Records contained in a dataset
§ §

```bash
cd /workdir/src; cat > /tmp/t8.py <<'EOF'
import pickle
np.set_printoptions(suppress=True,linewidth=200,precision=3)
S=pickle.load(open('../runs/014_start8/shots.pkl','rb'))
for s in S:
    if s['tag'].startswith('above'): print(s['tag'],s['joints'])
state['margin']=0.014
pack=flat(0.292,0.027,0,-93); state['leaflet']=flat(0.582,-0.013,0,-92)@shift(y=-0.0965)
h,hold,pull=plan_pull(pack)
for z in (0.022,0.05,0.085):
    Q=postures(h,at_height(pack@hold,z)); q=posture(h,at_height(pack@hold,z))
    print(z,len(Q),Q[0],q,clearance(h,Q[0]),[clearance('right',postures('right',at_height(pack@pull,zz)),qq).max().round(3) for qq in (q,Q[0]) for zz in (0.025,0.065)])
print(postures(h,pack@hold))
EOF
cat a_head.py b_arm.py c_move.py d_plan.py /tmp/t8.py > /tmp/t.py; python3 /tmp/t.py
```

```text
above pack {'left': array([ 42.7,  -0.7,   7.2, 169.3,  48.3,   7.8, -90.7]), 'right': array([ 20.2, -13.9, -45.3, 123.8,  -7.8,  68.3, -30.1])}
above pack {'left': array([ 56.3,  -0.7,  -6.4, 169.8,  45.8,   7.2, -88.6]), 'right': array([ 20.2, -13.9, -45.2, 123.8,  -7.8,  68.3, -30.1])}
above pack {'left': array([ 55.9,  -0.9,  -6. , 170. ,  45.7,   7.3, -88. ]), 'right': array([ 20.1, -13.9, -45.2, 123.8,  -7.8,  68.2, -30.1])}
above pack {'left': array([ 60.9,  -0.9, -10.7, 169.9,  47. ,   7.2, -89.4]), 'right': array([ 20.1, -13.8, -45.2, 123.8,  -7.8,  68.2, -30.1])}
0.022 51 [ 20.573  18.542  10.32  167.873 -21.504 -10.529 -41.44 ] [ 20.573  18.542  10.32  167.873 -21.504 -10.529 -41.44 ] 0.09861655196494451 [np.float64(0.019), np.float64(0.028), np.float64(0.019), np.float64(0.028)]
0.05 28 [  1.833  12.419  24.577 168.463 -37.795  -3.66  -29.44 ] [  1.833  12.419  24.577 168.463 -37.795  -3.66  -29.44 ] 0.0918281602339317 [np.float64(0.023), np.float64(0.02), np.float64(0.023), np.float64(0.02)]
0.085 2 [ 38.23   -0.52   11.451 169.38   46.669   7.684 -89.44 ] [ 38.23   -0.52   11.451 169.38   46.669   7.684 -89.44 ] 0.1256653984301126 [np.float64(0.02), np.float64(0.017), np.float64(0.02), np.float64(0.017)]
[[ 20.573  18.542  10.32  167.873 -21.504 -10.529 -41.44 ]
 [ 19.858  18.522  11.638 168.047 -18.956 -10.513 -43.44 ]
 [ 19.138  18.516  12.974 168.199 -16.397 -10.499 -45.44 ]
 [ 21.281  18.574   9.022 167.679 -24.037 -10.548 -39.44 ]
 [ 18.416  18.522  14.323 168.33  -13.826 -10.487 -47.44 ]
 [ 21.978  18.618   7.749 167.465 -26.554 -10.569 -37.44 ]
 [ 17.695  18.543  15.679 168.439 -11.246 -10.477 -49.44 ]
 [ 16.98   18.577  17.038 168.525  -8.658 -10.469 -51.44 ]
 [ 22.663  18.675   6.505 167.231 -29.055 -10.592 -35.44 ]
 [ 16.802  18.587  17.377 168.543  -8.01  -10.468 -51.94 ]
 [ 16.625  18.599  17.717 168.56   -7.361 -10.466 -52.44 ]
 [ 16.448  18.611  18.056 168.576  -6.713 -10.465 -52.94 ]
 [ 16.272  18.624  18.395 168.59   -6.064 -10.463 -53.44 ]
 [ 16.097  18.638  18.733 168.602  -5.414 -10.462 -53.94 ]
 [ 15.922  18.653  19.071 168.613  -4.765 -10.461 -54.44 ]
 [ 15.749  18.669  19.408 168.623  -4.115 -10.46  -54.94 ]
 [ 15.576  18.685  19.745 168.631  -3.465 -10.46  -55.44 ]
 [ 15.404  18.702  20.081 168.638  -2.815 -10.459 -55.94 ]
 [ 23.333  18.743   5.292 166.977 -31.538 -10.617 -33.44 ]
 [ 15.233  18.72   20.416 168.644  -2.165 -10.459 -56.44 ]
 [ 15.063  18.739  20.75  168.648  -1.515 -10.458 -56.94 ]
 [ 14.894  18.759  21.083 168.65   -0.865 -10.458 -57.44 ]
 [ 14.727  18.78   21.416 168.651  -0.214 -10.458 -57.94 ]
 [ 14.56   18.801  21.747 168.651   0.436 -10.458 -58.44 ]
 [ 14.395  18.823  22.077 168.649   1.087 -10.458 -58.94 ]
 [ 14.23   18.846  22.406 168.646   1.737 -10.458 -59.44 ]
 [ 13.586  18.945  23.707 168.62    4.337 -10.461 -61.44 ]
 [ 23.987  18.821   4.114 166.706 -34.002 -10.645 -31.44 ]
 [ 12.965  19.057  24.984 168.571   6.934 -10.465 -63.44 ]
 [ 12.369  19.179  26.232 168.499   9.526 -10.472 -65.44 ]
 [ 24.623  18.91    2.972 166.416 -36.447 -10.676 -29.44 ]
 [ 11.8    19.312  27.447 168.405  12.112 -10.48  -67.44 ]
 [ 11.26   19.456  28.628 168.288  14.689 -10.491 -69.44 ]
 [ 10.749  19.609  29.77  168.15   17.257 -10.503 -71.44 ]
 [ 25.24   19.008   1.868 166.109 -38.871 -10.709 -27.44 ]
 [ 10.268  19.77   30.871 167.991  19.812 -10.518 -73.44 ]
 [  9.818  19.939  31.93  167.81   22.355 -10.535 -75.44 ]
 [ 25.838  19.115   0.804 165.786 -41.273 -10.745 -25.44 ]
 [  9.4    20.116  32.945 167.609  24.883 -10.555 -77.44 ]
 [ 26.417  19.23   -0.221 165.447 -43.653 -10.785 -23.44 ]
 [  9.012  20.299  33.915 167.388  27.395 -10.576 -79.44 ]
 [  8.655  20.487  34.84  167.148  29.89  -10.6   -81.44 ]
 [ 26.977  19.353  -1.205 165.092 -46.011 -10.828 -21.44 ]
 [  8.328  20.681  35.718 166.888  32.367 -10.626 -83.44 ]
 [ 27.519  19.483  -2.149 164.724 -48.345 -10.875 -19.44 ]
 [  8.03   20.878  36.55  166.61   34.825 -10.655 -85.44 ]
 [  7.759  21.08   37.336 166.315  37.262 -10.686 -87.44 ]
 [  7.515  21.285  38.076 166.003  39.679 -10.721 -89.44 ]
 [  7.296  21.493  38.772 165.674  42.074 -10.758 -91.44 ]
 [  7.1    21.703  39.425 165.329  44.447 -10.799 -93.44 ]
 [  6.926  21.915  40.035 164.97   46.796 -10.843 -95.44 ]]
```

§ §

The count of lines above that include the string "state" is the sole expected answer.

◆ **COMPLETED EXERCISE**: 2